Supreme Court Denies Corporations “Personal Privacy” Rights Under FOIA

In an opinion by Chief Justice Roberts reversing the court below, the Supreme Court held today in FCC v. AT&T that a corporation cannot claim the “personal privacy” exemption under the Freedom of Information Act (FOIA). FOIA requires government agencies to disclose records requested in writing by any person, unless the record falls within one of nine exemptions, one of which protects records or information compiled for law enforcement purposes when releasing the records would be an unwarranted invasion of “personal privacy.” In this case, AT&T tried to claim that the Federal Communications Commission could not disclose to parties that filed a FOIA request information about its investigation that AT&T was overcharging for equipment and services it was supplying to schools.

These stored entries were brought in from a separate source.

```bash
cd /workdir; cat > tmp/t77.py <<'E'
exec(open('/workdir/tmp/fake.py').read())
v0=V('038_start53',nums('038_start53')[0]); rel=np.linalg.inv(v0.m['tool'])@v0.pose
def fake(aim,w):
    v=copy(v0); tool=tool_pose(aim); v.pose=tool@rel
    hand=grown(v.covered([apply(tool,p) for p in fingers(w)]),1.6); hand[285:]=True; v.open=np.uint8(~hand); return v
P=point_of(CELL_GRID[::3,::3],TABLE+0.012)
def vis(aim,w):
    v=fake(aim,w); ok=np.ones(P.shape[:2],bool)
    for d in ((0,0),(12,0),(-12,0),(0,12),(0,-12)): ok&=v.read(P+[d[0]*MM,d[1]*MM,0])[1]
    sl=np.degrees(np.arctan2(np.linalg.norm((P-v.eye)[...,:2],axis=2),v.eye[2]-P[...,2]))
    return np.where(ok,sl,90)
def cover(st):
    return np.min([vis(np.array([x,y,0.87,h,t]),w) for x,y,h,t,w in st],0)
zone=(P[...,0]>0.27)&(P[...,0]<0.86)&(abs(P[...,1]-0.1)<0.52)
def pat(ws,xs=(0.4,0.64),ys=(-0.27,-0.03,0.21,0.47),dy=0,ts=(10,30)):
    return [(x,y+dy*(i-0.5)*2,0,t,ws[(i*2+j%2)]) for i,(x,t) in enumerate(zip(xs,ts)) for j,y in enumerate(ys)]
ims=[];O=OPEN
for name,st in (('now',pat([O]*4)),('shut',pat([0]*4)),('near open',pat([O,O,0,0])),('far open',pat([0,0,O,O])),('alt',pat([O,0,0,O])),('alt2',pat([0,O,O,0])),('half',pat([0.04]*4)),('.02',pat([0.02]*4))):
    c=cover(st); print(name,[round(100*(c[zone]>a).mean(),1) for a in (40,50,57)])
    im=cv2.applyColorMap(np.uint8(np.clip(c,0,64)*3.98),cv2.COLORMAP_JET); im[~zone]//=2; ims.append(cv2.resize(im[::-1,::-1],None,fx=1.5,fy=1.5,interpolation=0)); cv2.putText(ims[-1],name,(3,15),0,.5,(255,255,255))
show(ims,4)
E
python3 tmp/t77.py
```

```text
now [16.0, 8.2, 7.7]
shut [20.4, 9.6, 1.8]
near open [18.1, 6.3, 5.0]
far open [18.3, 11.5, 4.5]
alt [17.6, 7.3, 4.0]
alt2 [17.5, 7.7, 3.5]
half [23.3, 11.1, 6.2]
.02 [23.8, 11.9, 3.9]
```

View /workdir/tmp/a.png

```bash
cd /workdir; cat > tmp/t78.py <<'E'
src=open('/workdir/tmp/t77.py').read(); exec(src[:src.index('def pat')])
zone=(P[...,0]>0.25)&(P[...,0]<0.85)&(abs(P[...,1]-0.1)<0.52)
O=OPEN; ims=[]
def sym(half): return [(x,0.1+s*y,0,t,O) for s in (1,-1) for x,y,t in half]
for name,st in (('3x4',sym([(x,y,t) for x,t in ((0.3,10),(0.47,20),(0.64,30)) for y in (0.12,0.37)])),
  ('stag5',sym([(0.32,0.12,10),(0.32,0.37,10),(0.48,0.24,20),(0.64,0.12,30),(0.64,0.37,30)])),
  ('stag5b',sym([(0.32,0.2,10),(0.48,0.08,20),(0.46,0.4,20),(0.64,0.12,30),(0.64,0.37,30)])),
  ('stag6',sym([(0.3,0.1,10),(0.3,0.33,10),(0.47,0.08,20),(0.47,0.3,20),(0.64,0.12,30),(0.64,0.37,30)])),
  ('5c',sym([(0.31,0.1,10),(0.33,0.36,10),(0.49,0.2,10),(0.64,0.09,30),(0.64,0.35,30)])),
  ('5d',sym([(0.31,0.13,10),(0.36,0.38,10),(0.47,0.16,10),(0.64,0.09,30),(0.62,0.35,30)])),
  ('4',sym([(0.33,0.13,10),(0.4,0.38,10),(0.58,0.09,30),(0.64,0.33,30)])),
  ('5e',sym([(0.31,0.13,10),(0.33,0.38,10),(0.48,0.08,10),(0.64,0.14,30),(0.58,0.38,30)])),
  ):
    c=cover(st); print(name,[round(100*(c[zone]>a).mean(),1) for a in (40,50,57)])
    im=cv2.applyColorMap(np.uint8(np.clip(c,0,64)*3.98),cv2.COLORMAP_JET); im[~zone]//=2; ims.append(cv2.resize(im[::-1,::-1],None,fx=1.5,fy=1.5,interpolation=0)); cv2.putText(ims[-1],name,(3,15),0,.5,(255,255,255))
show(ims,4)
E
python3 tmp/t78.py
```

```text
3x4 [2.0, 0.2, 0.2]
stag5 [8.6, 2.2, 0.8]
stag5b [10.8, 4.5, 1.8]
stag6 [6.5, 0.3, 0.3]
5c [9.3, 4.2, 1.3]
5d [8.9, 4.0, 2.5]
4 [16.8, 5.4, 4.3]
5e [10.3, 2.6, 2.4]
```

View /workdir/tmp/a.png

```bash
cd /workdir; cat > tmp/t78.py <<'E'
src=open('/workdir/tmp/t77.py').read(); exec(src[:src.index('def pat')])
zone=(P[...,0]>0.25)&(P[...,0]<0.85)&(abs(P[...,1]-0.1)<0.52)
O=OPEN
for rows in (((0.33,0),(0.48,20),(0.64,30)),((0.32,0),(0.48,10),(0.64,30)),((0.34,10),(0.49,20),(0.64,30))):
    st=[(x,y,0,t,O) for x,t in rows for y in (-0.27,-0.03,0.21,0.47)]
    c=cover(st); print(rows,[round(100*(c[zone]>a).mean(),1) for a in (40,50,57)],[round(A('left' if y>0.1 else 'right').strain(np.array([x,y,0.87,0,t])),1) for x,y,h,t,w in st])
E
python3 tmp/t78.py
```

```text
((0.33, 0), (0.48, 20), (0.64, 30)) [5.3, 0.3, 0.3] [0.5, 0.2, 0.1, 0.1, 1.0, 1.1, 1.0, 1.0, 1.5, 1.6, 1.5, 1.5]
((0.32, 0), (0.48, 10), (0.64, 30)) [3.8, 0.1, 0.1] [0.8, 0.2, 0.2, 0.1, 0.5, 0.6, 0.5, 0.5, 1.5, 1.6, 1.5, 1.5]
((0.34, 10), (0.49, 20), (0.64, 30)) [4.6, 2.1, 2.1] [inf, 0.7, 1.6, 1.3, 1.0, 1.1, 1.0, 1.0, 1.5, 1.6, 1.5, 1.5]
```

AT&T argued that releasing FCC's investigation records would invade its “personal privacy” under the statute.

The Court rejected AT&T's arguments. The court held that the term “personal,” which is not defined in FOIA, should be given its ordinary meaning given the context in which it was used, i.e., it refers to people. Thus, the phrase “personal privacy” is “simply the sum of its two words: the privacy of a person.” Moreover, the Court held, Congress included an exemption distinct from the personal privacy exemption for “trade secrets and commercial or financial information obtained from a person and privileged or confidential,” concluding that the latter was intended to protect certain corporate interests while the former was not. The fact that the federal government has long interpreted the FOIA personal privacy exemption to refer to the privacy interests of individuals and not to corporations was cited as further support for the Court's holding.

One reason this case garnered attention is because, in Citizens United v. FEC, a 5-4 majority of the Court held that corporations had the same constitutional rights as people to spend money on political campaigns. The effect was to unleash a tsunami of corporate spending on the 2010 election, much of it from undisclosed sources. With far less at stake, the Court in this case rejected the idea that Congress intended corporations to have “personal privacy” protections under FOIA.